Er bleibt noch kurz stehen und deutet mit einem Nicken auf die Spülmaschine, halb im Scherz, halb im Ernst. Karin seufzt leise. Er ist zwar im Unrecht, aber sie dreht das Besteck trotzdem um. Hektor und Valdemar sind ja schon so groß, es ist auch egal. Sten kann seinen Willen haben. Wie immer.
»So, dann wollen wir mal essen«, sagt Sten und wendet sich zum Esstisch. »Wie war denn eure Woche? Also, ich kann euch erzählen …«
Da verstummt er. Im ersten Moment hält Karin es für eine Kunstpause. Doch die Pause dehnt sich zu lang, und sie schaut ihn fragend an.
»Ja?«
Es kommt keine Fortsetzung. Sten ist kreidebleich, seine Augen sind seltsam starr. Er tastet nach Karins Schulter, dann geben die Beine unter ihm nach. Sie versucht, ihn aufzufangen, doch sie ist nicht stark genug, sie kann bloß noch verhindern, dass er mit dem Hinterkopf allzu hart auf den Boden aufkommt, es gibt nur ein dumpfes Geräusch. Dann bleibt er mit offenen Augen auf dem Rücken liegen und blinzelt ein paarmal, ohne etwas zu sagen.
»Sten!«
Karin kniet sich neben ihn und versucht, Augenkontakt mit ihm aufzunehmen, schüttelt ihn leicht an der Schulter. Er antwortet nicht, schließt nur die Augen. Und jetzt sieht sie auch ganz deutlich, dass sein Gesicht auf einer Seite ganz schief und schlaff ist.

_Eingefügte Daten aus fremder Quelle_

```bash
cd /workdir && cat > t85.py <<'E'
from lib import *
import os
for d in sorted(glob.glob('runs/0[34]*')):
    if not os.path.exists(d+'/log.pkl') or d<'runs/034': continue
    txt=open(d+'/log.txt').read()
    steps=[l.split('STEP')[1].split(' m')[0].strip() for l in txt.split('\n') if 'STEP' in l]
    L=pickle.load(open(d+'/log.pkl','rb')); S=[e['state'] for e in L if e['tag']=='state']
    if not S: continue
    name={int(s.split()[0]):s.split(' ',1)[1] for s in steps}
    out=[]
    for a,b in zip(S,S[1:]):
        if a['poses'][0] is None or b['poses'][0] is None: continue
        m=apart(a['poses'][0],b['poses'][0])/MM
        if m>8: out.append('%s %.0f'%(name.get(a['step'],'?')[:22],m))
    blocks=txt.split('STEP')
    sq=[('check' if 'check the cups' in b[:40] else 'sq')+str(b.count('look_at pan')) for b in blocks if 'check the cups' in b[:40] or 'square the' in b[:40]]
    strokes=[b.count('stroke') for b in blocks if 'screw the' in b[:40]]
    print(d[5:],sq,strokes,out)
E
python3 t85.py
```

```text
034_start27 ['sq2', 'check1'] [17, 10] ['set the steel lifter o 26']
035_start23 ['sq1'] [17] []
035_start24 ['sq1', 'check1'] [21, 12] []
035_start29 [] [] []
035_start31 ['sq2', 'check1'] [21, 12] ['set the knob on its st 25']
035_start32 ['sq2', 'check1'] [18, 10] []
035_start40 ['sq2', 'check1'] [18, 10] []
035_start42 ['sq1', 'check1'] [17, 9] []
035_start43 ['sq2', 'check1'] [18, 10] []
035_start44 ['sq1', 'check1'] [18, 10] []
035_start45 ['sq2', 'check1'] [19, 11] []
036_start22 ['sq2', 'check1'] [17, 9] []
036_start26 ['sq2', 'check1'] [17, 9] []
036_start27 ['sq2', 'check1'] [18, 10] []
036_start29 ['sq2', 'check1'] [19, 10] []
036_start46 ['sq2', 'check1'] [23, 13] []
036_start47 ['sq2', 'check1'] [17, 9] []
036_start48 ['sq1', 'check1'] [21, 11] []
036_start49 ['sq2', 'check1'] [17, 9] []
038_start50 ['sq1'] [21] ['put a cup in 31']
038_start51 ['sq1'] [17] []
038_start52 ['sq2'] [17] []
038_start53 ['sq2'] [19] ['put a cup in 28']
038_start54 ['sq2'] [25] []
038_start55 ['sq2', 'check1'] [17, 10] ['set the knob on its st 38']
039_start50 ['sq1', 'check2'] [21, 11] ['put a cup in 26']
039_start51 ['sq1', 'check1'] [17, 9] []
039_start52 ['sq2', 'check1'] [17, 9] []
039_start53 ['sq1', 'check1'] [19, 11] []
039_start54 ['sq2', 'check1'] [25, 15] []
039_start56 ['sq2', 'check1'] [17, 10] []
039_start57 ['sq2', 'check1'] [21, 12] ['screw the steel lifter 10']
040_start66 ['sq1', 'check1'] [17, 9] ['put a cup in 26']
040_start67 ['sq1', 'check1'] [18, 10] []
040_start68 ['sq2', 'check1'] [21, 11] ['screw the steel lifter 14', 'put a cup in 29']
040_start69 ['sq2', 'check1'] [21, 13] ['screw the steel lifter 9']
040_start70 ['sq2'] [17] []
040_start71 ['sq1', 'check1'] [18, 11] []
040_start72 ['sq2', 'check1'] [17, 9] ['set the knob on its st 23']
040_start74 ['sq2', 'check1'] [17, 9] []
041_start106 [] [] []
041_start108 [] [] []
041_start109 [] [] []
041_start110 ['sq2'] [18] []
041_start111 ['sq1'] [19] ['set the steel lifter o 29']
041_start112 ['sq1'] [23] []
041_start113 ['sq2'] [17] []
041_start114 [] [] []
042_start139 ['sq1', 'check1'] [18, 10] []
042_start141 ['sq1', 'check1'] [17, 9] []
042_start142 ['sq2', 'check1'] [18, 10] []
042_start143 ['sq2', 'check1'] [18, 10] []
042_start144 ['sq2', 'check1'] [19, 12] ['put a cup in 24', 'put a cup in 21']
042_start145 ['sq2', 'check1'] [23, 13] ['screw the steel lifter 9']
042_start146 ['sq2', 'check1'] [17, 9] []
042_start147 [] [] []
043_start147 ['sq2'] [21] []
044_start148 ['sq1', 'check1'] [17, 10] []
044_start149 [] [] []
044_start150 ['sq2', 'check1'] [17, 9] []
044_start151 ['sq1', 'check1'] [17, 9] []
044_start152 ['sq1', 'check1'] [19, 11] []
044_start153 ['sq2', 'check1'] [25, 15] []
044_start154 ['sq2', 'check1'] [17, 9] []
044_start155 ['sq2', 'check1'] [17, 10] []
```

Hinter sich und rundherum hört sie Rufe und Schreie, Bewegung überall, Stuhlbeine scharren über den Boden, die anderen stürzen auf sie zu, doch Karin sieht nur ihn. Sie macht ihm den obersten Hemdknopf auf, er ist schwer zu öffnen, und sie muss sich anstrengen, bis er nachgibt, dann tätschelt sie ihm leicht die Wange.
»Sten!«, sagt sie noch einmal, lauter und energischer.
Aber er bleibt einfach leblos auf dem Boden liegen. Karin könnte nicht einmal mit Sicherheit sagen, ob er eigentlich noch atmet.
»Sten!«
Sie schüttelt ihn noch einmal, aber keine Reaktion. Die Kälte steigt in ihr auf, breitet sich durch alle Glieder aus, und irgendwo in weiter Ferne hört sie Fredrika rufen, dass der Notarzt schon unterwegs ist.